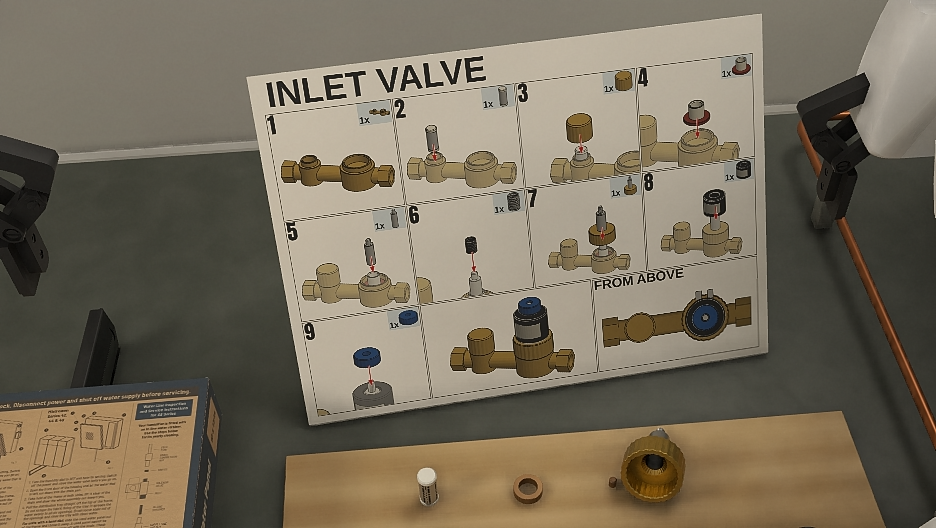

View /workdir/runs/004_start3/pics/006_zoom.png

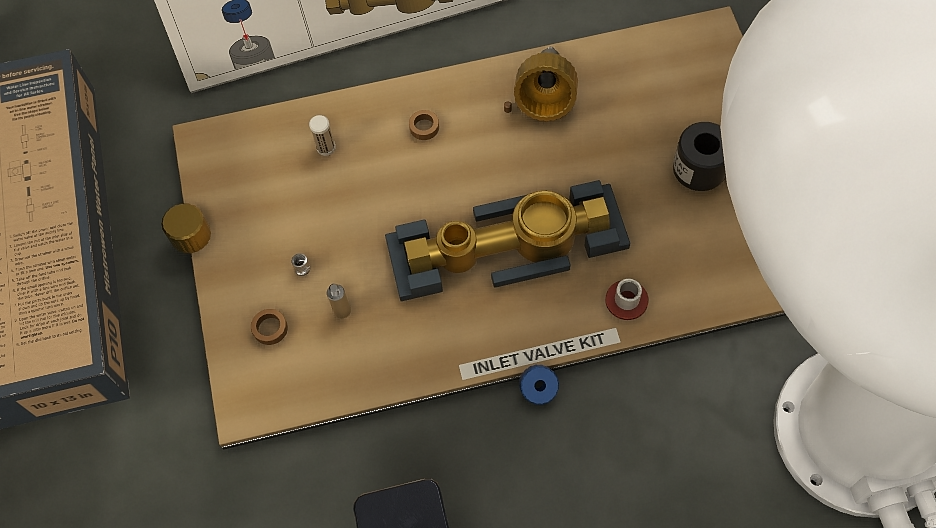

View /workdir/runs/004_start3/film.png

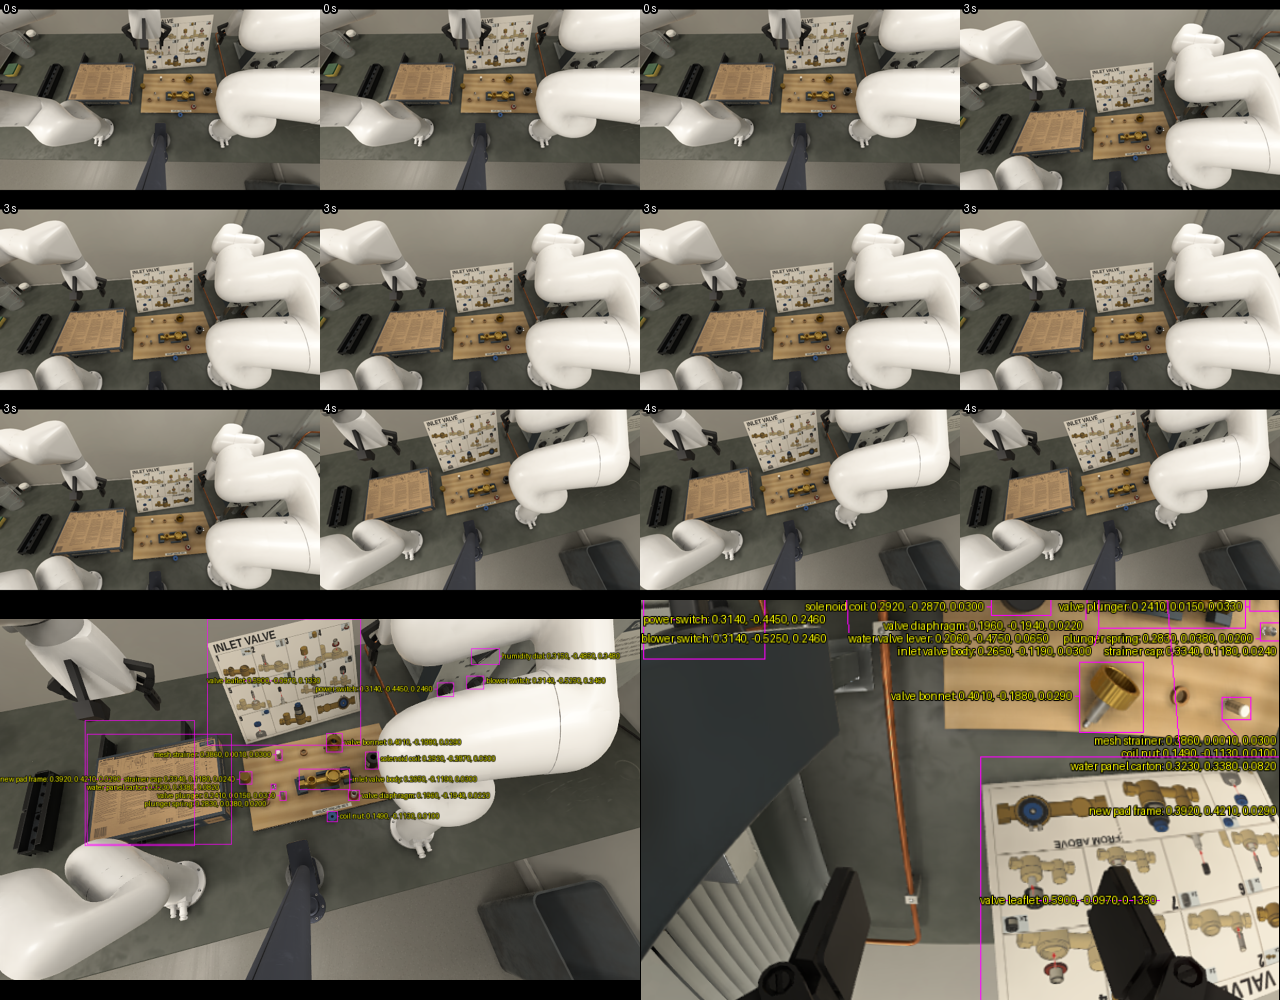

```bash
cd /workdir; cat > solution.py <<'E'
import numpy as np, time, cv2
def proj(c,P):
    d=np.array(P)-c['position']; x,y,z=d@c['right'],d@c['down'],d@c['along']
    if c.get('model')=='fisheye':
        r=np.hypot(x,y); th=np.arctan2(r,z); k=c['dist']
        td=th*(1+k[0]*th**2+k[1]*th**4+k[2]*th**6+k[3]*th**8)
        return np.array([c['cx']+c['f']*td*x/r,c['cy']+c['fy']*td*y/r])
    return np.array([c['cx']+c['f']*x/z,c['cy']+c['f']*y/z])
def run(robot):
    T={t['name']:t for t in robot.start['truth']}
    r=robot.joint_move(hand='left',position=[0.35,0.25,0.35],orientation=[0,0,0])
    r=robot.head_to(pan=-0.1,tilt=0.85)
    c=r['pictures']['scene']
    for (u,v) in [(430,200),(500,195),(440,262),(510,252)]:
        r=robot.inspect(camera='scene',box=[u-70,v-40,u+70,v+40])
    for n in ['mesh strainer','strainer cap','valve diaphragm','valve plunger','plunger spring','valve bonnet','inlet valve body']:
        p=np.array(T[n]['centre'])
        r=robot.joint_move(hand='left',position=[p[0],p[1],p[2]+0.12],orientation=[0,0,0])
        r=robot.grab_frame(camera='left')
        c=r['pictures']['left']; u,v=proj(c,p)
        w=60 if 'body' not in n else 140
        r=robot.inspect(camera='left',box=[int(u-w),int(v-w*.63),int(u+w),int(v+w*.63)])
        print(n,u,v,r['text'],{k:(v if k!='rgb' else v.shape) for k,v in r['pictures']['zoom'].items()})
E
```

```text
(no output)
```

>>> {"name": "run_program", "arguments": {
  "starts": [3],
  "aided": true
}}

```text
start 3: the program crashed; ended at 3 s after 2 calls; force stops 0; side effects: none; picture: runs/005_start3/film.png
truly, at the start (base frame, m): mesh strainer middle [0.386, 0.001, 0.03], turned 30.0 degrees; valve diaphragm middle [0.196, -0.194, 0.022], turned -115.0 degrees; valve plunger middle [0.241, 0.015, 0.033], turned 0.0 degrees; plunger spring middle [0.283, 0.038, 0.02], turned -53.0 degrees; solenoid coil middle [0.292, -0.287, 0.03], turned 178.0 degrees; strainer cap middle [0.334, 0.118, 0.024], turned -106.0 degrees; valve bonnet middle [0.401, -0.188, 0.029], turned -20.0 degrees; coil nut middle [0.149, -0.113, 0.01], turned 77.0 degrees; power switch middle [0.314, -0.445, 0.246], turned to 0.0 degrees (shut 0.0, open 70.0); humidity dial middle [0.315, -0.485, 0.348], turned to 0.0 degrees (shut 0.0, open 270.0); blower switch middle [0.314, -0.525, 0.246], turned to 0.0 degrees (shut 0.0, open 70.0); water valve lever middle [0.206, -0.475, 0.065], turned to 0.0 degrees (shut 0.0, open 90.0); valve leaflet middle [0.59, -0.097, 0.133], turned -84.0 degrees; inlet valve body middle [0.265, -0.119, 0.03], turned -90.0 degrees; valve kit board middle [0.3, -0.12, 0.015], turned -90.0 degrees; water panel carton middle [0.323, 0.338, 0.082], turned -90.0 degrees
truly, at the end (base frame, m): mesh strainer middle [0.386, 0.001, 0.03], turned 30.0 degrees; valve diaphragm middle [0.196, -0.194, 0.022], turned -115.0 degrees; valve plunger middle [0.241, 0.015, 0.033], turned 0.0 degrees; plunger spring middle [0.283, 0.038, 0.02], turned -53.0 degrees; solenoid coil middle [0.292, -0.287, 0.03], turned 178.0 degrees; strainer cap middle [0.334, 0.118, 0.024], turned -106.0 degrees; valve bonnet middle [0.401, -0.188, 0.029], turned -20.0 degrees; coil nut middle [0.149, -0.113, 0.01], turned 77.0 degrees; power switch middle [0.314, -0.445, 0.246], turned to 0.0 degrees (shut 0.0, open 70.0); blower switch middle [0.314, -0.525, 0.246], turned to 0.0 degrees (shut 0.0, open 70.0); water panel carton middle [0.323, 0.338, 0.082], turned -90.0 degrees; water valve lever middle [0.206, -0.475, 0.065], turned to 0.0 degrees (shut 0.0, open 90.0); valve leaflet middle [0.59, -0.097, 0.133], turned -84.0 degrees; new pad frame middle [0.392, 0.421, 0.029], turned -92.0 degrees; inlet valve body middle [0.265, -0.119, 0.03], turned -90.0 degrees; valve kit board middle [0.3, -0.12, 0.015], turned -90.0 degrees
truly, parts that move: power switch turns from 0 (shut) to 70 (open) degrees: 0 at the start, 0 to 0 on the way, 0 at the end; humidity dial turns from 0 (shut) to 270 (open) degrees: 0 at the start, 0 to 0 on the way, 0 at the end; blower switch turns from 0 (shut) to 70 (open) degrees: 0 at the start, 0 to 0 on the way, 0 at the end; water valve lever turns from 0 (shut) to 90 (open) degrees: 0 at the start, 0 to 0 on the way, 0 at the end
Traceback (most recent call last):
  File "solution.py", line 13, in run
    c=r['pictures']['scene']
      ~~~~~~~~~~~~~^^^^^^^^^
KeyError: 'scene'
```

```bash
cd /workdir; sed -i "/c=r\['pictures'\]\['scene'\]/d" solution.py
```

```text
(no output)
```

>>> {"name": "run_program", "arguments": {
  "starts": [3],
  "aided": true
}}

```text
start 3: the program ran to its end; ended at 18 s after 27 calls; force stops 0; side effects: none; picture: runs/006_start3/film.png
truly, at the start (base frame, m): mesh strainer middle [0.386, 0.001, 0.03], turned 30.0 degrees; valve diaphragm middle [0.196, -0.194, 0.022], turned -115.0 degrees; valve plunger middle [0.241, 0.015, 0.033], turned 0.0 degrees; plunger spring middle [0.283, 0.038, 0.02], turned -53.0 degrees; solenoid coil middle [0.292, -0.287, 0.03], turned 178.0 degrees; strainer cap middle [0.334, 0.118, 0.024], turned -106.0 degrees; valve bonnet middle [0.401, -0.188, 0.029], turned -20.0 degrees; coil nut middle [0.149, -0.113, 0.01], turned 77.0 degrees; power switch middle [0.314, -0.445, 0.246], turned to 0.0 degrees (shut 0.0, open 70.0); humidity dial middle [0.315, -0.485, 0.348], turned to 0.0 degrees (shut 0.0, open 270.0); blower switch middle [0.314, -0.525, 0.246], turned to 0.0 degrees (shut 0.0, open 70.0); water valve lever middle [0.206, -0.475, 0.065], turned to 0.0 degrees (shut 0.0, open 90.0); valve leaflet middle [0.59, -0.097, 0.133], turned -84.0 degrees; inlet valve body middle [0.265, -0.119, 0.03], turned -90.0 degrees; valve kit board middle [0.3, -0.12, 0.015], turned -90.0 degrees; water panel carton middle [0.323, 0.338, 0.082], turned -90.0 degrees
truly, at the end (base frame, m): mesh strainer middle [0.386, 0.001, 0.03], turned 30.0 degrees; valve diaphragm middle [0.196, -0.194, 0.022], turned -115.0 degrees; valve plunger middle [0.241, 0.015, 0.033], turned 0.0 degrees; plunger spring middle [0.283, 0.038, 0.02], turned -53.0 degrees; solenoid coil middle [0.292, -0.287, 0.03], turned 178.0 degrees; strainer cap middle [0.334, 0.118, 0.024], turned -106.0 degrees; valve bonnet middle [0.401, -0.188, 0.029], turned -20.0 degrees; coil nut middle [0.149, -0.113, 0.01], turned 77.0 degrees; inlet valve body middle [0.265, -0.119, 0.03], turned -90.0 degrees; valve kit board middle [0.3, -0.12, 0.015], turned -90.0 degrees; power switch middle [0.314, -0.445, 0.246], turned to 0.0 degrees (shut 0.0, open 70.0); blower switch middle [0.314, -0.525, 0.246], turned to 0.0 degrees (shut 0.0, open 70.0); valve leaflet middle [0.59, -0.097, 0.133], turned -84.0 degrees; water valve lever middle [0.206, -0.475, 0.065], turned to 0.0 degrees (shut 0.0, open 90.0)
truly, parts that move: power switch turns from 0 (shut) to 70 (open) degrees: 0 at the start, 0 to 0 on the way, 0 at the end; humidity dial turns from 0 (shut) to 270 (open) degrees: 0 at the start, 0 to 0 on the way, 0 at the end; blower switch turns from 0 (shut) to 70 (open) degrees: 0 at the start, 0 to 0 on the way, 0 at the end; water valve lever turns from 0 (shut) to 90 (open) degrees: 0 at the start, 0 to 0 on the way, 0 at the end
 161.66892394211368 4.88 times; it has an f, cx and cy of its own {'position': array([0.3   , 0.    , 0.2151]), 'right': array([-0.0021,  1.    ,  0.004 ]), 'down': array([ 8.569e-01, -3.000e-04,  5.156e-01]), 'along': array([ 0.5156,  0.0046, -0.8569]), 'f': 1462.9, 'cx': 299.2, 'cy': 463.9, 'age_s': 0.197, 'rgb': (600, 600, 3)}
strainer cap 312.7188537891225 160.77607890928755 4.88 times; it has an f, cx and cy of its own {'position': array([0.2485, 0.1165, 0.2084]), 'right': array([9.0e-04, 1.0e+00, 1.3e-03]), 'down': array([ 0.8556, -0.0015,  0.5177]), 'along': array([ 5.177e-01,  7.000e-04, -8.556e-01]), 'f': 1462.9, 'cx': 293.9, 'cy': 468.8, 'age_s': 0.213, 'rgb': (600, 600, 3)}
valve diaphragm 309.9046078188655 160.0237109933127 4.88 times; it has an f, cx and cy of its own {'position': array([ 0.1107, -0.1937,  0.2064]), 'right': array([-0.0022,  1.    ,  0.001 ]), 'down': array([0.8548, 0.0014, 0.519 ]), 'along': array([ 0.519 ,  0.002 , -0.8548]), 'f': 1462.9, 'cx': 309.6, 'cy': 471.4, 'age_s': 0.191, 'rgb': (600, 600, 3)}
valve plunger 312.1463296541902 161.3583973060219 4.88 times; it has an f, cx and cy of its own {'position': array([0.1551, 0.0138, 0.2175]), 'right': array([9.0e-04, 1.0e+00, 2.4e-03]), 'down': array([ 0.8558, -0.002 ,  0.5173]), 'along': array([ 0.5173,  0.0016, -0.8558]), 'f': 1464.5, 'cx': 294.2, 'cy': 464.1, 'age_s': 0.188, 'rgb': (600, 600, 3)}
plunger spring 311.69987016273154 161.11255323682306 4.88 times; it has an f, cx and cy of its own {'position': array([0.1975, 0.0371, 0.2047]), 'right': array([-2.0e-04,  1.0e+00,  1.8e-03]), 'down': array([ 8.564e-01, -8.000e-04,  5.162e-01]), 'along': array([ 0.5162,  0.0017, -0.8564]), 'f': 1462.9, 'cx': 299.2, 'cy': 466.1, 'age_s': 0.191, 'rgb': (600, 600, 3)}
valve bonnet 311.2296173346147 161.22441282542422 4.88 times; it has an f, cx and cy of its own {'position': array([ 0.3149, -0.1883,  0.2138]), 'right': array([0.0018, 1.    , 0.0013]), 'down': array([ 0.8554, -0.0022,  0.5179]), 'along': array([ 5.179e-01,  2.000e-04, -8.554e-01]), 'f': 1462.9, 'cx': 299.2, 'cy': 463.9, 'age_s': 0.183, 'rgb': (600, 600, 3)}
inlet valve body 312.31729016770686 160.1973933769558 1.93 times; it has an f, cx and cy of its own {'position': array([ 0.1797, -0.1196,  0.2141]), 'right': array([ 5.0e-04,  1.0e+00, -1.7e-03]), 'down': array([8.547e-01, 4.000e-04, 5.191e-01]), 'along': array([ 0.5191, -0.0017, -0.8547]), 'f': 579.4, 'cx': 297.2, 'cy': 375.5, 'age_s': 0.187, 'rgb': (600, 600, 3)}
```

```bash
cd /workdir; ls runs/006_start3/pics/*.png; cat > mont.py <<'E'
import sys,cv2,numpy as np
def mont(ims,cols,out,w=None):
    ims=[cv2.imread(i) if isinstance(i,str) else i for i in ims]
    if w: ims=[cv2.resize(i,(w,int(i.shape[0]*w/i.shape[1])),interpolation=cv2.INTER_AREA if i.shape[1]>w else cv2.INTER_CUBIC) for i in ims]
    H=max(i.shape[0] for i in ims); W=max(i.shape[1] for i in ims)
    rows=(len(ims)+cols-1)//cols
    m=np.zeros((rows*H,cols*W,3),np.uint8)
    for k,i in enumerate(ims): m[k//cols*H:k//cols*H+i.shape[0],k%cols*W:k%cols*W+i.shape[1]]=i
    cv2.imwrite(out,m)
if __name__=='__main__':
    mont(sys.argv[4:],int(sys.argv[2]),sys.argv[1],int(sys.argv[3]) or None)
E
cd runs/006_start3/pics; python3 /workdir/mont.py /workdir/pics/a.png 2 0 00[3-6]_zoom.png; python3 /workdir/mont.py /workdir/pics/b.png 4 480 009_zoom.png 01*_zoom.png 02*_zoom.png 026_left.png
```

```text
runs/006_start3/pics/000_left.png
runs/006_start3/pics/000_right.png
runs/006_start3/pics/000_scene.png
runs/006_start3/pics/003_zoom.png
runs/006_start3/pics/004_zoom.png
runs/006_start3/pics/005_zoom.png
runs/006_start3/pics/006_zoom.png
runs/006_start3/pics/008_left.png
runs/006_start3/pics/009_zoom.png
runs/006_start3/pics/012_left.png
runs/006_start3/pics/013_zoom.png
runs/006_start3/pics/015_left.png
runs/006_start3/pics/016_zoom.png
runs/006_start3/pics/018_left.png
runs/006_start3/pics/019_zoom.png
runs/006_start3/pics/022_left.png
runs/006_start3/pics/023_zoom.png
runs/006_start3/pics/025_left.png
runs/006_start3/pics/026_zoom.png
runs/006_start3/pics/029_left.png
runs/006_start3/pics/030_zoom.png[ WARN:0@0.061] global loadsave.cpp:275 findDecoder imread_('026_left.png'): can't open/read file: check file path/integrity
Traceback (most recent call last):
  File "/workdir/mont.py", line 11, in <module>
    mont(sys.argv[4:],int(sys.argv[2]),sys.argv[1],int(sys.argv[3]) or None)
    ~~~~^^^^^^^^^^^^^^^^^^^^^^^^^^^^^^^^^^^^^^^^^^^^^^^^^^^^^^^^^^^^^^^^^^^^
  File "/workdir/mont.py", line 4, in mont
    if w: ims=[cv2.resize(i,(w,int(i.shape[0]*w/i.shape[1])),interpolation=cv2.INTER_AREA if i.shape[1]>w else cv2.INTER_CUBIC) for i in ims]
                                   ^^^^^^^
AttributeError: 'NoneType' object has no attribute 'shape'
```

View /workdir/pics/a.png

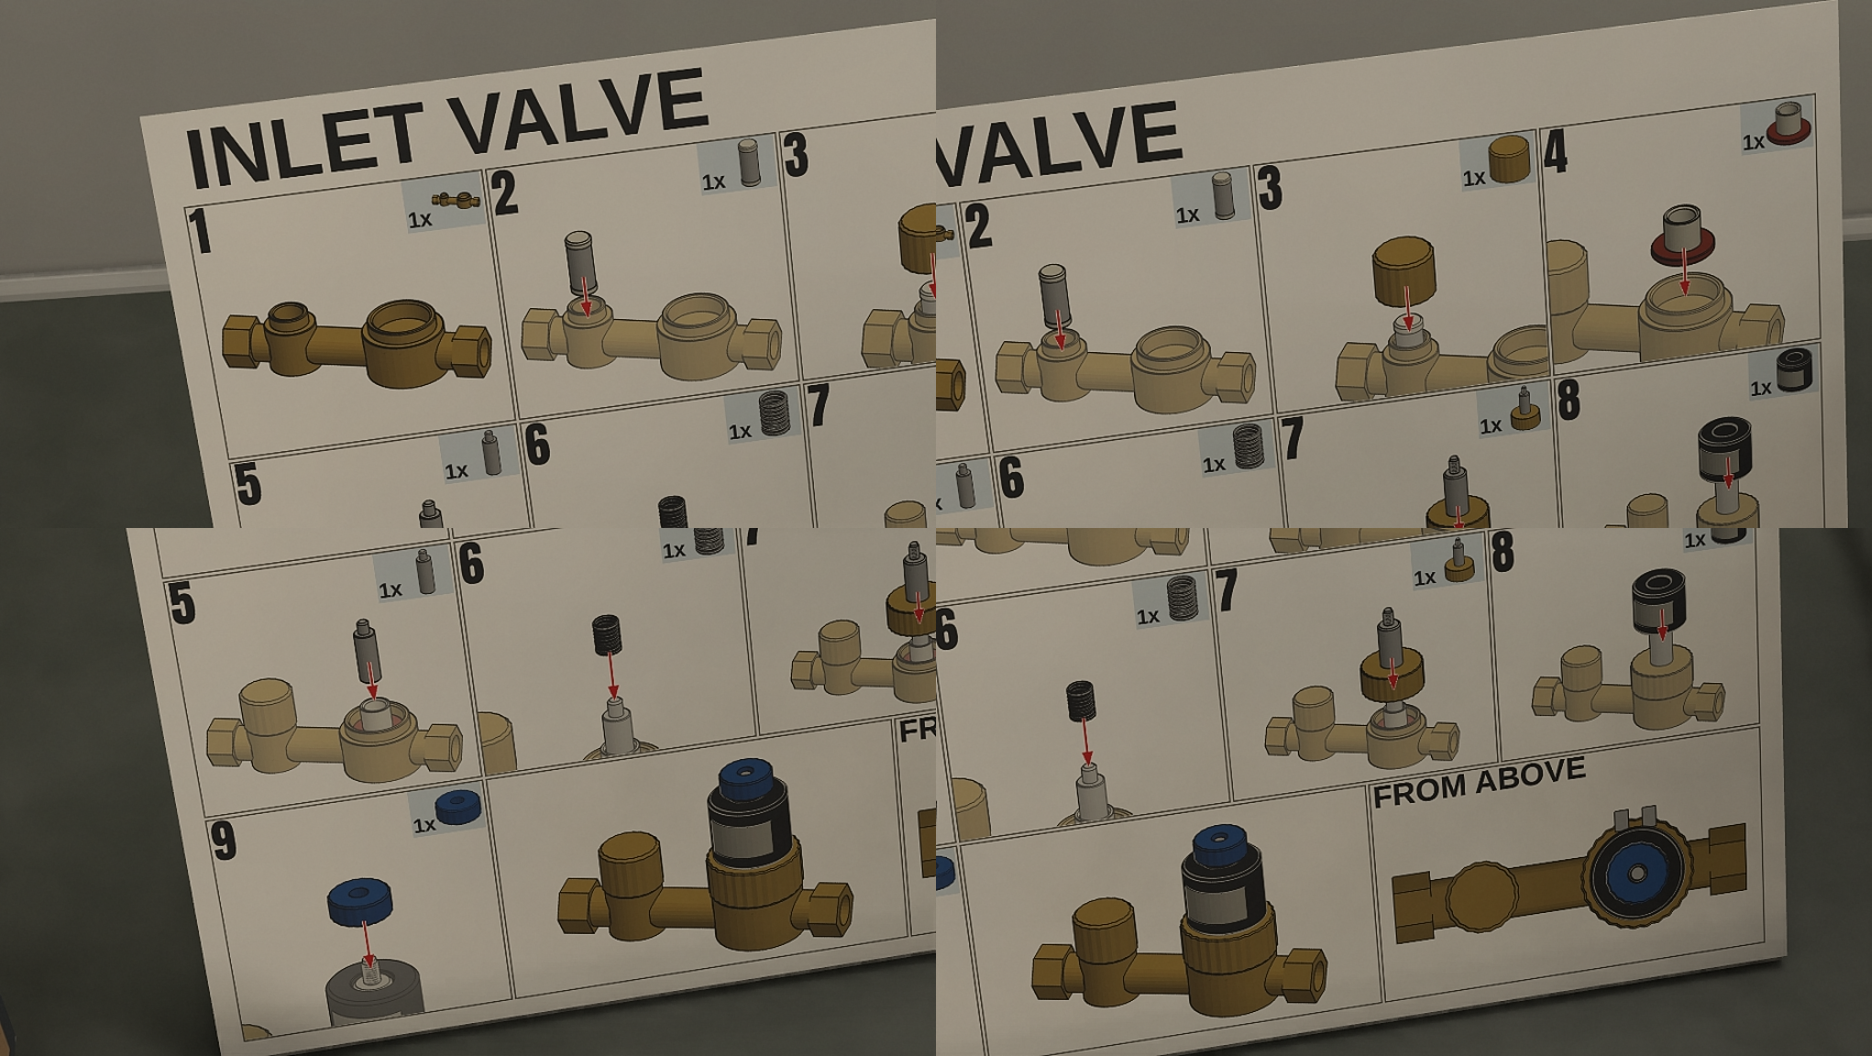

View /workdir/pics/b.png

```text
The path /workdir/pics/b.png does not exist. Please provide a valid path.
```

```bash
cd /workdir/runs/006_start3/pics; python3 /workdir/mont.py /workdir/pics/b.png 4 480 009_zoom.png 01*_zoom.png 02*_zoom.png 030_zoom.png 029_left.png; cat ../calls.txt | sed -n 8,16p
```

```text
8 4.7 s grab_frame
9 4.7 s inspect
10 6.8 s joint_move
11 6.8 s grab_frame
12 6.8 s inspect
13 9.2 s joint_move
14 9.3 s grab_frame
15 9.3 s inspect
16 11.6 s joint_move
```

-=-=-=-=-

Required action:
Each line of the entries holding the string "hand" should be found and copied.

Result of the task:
    r=robot.joint_move(hand='left',position=[0.35,0.25,0.35],orientation=[0,0,0])
        r=robot.joint_move(hand='left',position=[p[0],p[1],p[2]+0.12],orientation=[0,0,0])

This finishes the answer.